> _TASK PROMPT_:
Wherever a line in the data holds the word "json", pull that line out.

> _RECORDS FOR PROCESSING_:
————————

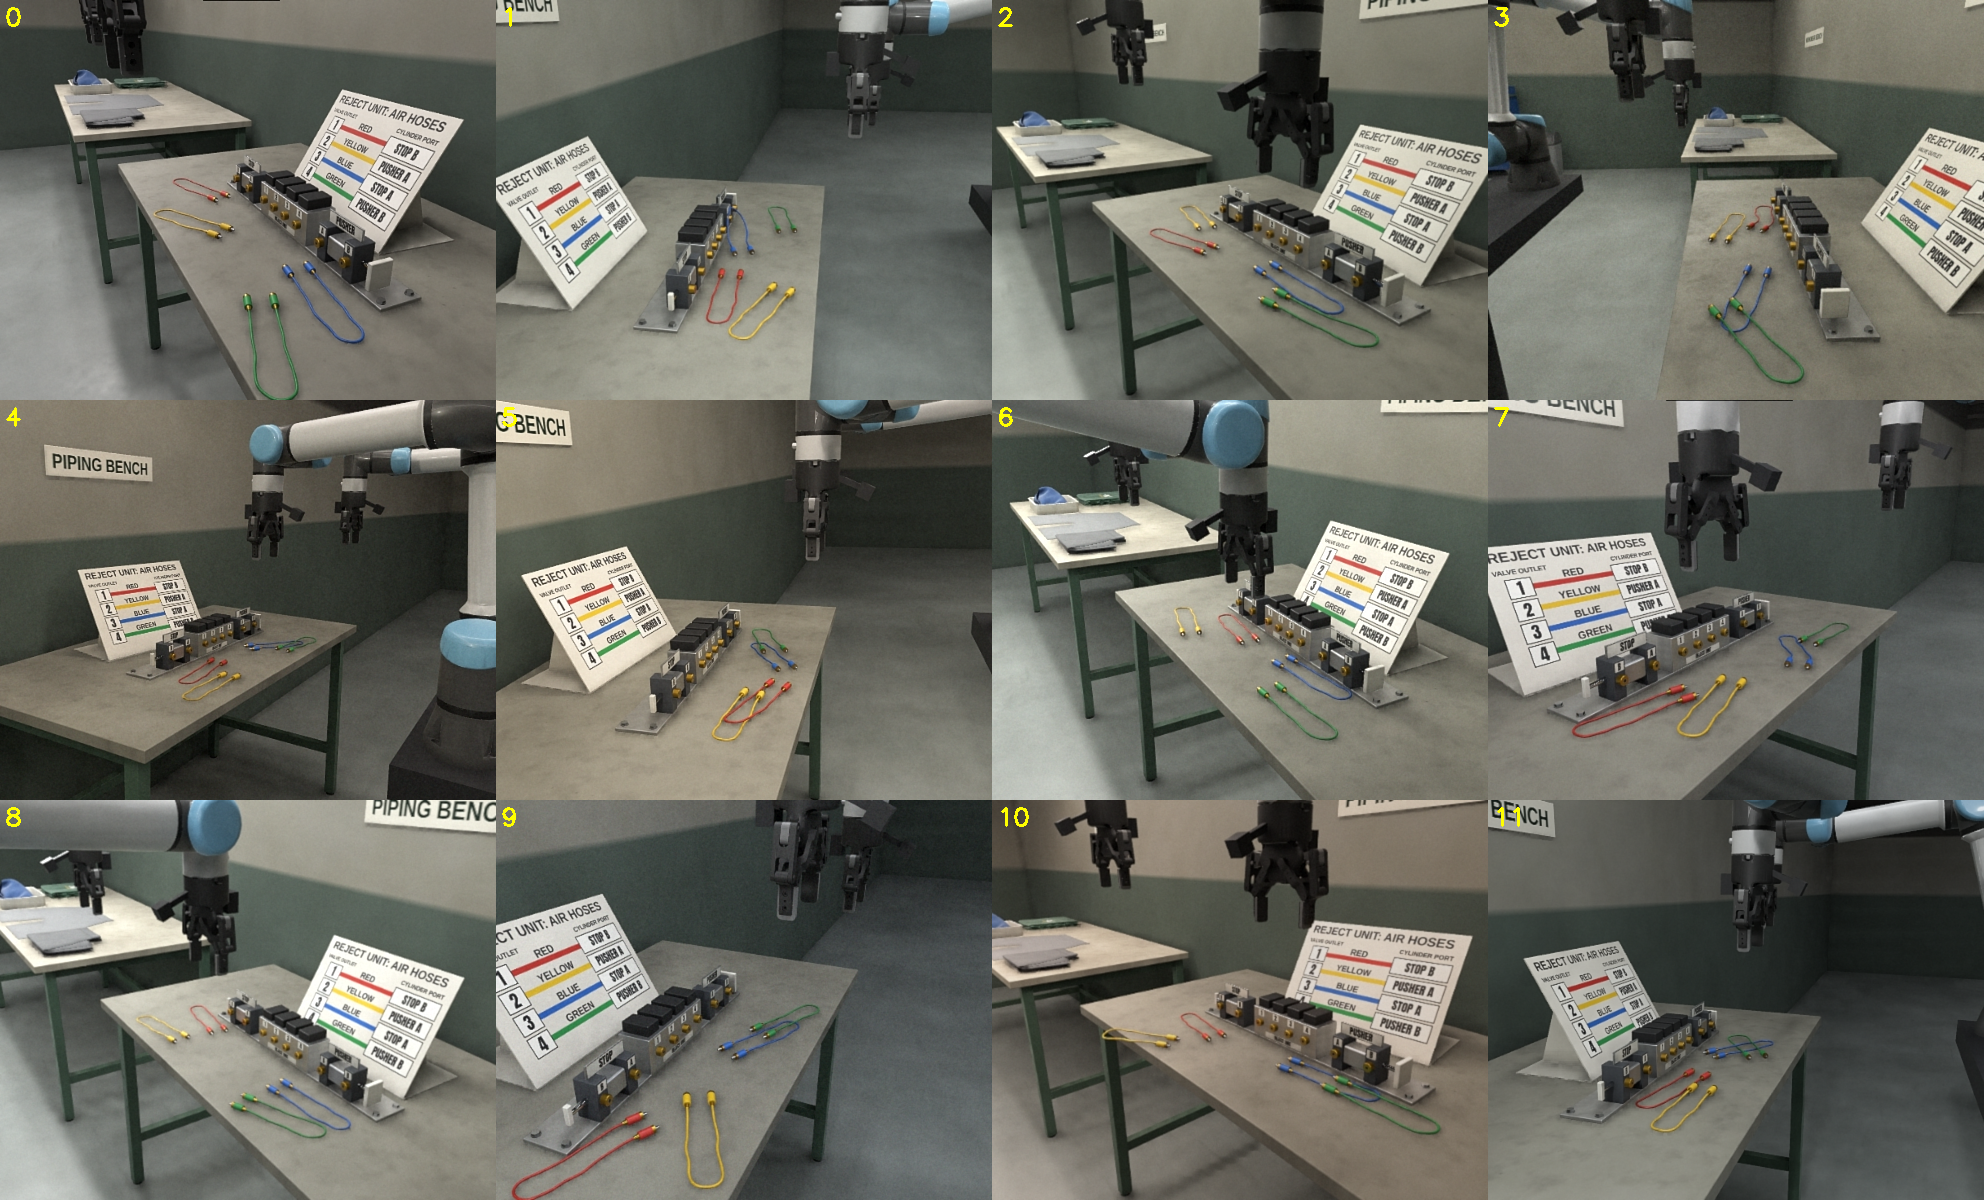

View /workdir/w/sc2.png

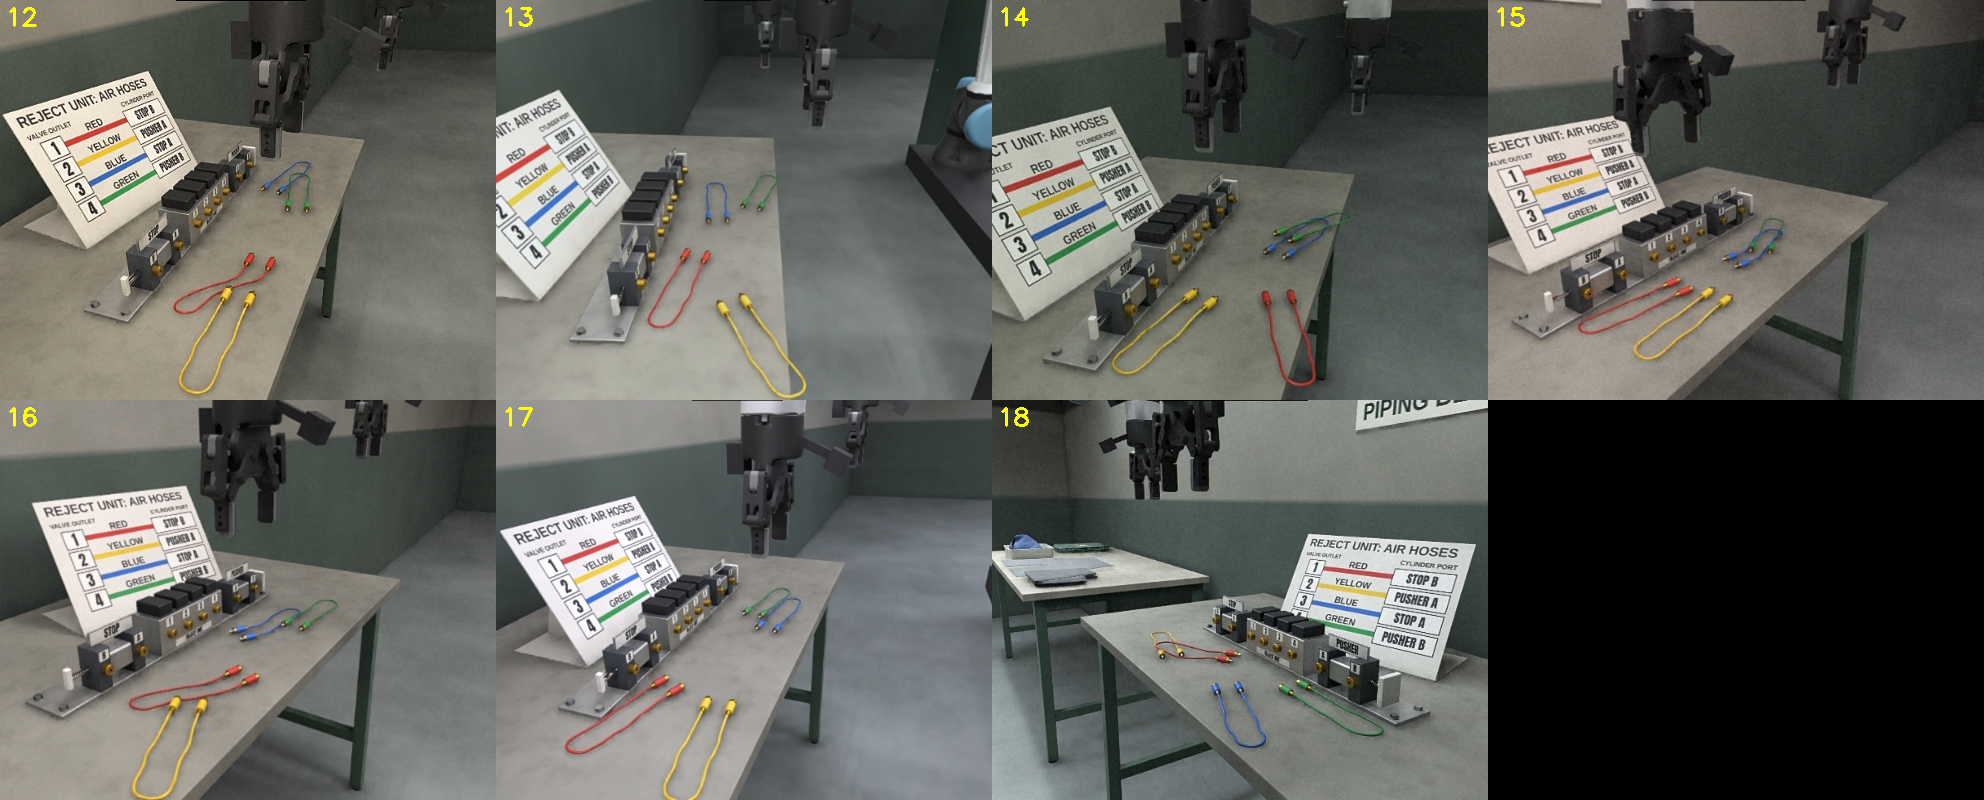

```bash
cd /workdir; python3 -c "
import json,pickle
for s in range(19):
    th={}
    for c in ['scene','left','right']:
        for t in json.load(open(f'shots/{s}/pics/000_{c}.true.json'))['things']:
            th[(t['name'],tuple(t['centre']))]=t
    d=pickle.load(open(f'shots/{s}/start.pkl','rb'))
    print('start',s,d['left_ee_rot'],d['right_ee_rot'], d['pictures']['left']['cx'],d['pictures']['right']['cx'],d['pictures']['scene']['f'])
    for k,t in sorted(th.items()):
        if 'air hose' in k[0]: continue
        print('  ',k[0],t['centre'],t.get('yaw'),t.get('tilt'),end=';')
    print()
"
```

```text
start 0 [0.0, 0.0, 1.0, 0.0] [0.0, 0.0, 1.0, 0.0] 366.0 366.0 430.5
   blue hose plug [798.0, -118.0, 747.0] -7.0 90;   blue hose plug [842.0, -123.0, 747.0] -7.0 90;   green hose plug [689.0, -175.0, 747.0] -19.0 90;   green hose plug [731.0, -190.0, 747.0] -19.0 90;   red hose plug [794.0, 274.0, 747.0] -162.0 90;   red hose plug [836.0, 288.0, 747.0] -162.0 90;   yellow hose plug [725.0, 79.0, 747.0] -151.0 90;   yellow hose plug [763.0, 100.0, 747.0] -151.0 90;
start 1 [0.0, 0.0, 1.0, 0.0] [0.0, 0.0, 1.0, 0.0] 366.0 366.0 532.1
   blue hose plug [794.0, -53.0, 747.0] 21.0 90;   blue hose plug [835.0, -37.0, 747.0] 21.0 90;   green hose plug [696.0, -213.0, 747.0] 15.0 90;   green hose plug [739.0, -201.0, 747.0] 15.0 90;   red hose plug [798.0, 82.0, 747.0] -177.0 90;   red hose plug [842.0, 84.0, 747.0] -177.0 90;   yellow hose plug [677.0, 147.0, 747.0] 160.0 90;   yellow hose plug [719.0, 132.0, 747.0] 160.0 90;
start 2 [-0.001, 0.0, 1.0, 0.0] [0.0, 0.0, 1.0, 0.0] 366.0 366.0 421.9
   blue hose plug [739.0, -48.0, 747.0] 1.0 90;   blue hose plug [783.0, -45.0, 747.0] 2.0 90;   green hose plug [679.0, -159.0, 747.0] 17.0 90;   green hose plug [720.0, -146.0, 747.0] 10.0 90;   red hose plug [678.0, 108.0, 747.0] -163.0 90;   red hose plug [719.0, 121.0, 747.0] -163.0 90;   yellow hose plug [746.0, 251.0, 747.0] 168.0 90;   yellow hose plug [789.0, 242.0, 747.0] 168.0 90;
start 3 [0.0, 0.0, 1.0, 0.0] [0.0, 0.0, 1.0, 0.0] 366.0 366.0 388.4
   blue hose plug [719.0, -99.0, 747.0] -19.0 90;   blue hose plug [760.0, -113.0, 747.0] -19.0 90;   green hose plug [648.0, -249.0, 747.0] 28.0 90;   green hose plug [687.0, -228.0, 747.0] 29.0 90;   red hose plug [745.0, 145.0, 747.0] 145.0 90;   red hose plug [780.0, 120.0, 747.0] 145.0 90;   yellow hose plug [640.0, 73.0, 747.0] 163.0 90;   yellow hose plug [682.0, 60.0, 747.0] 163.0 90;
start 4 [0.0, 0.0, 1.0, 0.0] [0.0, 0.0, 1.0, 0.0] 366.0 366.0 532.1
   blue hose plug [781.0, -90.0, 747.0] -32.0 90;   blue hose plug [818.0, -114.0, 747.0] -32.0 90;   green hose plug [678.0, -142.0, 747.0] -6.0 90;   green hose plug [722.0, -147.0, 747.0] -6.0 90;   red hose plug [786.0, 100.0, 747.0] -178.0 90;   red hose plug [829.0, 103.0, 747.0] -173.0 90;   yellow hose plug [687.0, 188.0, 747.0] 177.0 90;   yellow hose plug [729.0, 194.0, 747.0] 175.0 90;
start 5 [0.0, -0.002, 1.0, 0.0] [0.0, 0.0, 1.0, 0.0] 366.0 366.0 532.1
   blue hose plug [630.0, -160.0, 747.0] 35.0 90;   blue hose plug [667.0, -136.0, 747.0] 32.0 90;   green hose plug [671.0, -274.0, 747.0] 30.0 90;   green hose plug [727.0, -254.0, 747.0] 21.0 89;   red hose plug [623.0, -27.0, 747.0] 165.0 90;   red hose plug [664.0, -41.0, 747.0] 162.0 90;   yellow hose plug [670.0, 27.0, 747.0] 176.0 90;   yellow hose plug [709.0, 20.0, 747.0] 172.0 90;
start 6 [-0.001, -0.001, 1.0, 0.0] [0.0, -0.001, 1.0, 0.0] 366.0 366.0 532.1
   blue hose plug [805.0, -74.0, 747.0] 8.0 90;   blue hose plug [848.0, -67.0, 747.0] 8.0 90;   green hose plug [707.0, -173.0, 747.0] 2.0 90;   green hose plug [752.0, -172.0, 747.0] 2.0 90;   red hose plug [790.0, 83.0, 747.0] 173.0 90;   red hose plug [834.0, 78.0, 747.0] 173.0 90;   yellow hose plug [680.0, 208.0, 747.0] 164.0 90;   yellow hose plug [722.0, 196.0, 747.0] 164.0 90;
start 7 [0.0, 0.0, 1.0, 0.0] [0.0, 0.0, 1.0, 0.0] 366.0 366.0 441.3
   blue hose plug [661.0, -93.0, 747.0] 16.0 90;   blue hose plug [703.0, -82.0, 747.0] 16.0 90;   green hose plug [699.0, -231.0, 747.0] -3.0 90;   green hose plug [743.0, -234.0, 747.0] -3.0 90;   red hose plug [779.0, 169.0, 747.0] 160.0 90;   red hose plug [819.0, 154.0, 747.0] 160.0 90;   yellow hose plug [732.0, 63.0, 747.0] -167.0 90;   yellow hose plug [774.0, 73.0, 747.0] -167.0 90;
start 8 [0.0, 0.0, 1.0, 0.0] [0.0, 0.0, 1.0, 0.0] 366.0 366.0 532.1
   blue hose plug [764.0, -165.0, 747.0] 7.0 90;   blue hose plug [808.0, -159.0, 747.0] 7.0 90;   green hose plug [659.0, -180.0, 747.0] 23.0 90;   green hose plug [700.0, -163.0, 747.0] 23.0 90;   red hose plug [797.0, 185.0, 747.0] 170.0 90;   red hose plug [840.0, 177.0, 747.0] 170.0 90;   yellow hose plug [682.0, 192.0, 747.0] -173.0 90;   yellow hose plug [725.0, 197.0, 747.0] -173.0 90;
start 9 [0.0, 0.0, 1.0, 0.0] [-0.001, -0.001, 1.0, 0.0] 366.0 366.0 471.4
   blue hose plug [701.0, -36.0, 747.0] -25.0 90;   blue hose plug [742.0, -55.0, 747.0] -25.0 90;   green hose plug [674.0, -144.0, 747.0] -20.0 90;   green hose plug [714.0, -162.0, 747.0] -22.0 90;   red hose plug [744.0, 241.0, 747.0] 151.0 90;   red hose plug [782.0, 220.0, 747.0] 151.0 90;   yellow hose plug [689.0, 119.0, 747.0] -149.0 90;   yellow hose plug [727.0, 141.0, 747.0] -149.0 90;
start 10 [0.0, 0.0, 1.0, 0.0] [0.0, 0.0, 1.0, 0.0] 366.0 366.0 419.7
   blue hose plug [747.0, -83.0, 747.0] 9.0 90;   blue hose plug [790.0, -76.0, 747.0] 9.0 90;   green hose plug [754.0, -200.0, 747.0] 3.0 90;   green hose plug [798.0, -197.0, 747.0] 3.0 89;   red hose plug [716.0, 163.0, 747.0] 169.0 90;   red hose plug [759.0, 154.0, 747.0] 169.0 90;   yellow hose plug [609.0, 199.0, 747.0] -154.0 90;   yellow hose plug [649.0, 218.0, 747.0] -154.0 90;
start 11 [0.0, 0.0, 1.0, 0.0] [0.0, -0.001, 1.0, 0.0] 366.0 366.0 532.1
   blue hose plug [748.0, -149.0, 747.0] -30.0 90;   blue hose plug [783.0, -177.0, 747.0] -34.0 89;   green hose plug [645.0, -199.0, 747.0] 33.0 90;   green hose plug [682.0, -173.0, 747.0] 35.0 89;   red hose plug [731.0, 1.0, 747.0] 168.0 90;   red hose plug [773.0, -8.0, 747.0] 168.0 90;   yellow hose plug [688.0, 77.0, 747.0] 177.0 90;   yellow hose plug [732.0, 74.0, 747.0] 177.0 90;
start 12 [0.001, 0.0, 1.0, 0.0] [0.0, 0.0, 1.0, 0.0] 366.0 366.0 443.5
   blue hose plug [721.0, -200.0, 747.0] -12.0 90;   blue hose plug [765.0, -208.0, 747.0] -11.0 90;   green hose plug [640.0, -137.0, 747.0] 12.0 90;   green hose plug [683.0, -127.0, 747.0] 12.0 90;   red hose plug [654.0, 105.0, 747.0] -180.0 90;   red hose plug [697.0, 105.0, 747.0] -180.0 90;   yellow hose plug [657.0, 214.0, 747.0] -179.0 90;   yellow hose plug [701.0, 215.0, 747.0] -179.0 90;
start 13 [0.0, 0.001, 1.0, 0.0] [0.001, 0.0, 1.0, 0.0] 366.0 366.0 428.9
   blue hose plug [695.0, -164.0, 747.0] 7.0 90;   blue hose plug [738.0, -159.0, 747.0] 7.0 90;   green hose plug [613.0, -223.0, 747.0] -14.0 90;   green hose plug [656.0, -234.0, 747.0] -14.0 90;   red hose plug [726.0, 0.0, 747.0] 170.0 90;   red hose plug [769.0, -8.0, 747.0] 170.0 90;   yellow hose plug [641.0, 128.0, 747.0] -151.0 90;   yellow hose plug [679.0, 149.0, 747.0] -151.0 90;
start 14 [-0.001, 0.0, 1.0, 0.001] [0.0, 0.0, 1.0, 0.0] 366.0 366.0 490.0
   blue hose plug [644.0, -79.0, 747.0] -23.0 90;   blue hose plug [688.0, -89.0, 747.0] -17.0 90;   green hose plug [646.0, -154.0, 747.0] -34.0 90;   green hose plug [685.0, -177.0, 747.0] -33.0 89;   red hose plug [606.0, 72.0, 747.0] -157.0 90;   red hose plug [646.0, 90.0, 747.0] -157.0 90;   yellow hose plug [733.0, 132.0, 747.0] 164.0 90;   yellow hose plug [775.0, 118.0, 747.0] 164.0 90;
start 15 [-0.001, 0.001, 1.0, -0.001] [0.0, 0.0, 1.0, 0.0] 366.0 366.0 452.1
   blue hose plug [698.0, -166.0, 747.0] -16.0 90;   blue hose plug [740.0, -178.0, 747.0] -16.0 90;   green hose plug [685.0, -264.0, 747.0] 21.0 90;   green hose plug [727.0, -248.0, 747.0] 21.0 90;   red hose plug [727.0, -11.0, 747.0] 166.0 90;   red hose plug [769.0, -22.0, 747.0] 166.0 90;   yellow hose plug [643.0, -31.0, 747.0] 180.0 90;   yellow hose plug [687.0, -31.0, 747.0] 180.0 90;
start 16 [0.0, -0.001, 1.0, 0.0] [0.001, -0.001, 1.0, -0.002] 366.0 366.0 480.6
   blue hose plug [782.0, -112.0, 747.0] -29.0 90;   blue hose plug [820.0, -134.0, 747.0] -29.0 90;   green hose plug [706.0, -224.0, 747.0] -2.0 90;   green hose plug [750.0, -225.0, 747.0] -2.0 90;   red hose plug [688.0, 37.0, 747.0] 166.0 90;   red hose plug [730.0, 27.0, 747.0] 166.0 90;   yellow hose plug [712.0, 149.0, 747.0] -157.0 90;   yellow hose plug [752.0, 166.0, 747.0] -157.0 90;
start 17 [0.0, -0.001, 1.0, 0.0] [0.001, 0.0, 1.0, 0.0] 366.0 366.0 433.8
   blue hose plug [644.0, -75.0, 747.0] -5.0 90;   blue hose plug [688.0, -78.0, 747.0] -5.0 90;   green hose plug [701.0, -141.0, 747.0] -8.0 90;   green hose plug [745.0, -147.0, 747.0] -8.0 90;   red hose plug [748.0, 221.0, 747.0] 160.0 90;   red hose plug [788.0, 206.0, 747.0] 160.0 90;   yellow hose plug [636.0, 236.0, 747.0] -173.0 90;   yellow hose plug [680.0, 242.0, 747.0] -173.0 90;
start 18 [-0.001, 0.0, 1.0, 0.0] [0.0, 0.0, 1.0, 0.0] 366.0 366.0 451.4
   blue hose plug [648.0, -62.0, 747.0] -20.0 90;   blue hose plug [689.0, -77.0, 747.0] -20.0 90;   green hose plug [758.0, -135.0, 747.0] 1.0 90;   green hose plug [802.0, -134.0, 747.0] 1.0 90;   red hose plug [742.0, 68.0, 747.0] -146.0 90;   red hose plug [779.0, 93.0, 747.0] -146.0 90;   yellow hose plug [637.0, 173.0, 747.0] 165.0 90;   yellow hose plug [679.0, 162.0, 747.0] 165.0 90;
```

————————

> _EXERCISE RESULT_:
import json,pickle
        for t in json.load(open(f'shots/{s}/pics/000_{c}.true.json'))['things']:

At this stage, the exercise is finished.